L. C. Strong. Ann. N. Y. Acad. Sci., 57, 451-614 (1954).

Both the complexity of the problem and the many types of approach which can be made to it are brought out by a recent symposium on "Parental Age and Characteristics of the Offspring" held by the New York Academy of Sciences*. Although in his introduction E. V. Cowdry chiefly emphasizes the effects of age of mother and father on longevity in the offspring, he recognizes in his summary that this provides only a superficial common denominator for the many phenomena described in the nineteen contributions to the symposium, and he stresses the need for a better understanding of the mechanisms which underlie the effects we observe. The observations reported cover a very wide field. Asexually produced progeny in plants are discussed alongside parthenogenetic rotifers and the sexual offspring of mammals. Longevity, germination characters of seeds, mutation-rates, the expression of congenital malformation in men and mice, mongolism and the sex ratio in man, fibrocarcinoma and leukaemia in mice, the consequences of ageing gametes before fertilization, skeletal characters, spotting, the results of altering a mother's physiology during pregnancy, and seasonal influences, are all to be found among the subjects considered. As might be expected, the importance of the mother's age emerges clearly as opposed to that of the father; but there is, again not surprisingly, little pattern to be discerned as yet even at the level of description of the phenomena. Suggestions can be, and are freely, made as to the underlying causation. Hormonal changes, cytoplasmic entities, antibody levels, viral effects, biochemical adjustments, and alterations in crossing-over with age, are all brought in, and the susceptibility of polygenically determined variants to non-nuclear effects is emphasized. But the value of this symposium lies in the problems it poses and the clues it offers rather than in the explanations it achieves or the mechanisms it exposes.

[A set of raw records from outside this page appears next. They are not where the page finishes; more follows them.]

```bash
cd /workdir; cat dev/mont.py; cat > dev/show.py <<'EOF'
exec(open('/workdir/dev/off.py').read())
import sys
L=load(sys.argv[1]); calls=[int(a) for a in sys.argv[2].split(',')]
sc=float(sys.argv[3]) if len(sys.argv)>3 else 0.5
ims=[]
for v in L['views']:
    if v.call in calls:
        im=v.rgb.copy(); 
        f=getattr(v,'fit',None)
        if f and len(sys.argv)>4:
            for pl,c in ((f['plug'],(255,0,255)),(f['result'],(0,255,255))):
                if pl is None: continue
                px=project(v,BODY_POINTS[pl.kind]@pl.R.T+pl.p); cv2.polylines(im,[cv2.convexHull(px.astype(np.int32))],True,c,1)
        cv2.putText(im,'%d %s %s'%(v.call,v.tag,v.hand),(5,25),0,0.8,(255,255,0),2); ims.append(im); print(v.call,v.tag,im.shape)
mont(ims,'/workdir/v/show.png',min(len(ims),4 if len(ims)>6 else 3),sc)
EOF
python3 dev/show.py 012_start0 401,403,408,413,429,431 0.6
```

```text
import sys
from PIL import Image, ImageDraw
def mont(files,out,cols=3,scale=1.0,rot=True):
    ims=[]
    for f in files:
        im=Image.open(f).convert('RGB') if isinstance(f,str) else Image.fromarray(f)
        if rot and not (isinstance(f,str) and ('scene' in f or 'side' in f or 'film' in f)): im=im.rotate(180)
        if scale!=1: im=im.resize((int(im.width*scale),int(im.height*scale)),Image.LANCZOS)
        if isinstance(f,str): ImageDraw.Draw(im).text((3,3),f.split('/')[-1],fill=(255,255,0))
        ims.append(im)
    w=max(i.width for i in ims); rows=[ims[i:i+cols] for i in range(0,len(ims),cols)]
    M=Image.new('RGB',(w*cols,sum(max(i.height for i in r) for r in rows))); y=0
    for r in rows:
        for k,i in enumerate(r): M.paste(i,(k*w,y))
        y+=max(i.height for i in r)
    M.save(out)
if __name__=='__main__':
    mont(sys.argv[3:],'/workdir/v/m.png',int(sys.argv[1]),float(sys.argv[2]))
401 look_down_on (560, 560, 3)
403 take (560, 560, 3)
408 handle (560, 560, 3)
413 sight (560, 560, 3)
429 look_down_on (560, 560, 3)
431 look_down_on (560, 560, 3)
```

Two papers are especially interesting in their bearing on the nature of somatic ageing. The first, by A. I. Lansing, describes experiments with the rotifer Philodrina citrina, which, being parthonogenetic, is unlikely to show any significant amount of variation mediated by nuclear genes within its progenies. Separate lines were developed, differing in the age of the mother at the time of production of the eggs from which the next generation was raised. With eggs from adolescent mothers the longevity of the offspring tended to increase as the generations went by. The lines in which eggs were taken from middle-aged or senile mothers, on the other hand, showed a decline in longevity until they died out after five and three generations, respectively. The change is reversible by reversal of the selection. Furthermore, there is a close relation between growth and ageing, the ageing factor appearing in the eggs at the time when the mother ceases growth. Accelerated ageing accelerates growth but decreases maximal size, while retarded ageing retards growth and increases maximal size.

In the second paper E. Ashby and E. Wangerman describe experiments with clones of the water-plant Lemna minor. The fronds of this plant reproduce by asexual buds, the daughters so produced being successively smaller as the mother frond ages. It appears from extrapolation that the age of mother at which daughter size would be zero is the age of death. Thus the meristems grow old with the mother. As with the rotifers the process is cumulative and reversible, for first daughters are larger than their mothers where these mothers were themselves from old parents and therefore small.

The regularity and similarity of behaviour in the rotifer and the plant are striking. Though clearly not dependent on genetic segregation, the responses to selection resemble in several respects those which can be obtained with polygenic variation. Can they depend on a multi-particulate cytoplasmic system, related ultimately to the nucleus, but capable of change independently of the nuclear genes? Though it is too early to do more than speculate, these papers suggest an experimental approach which might materially advance our understanding of the changes which go on during development and ageing.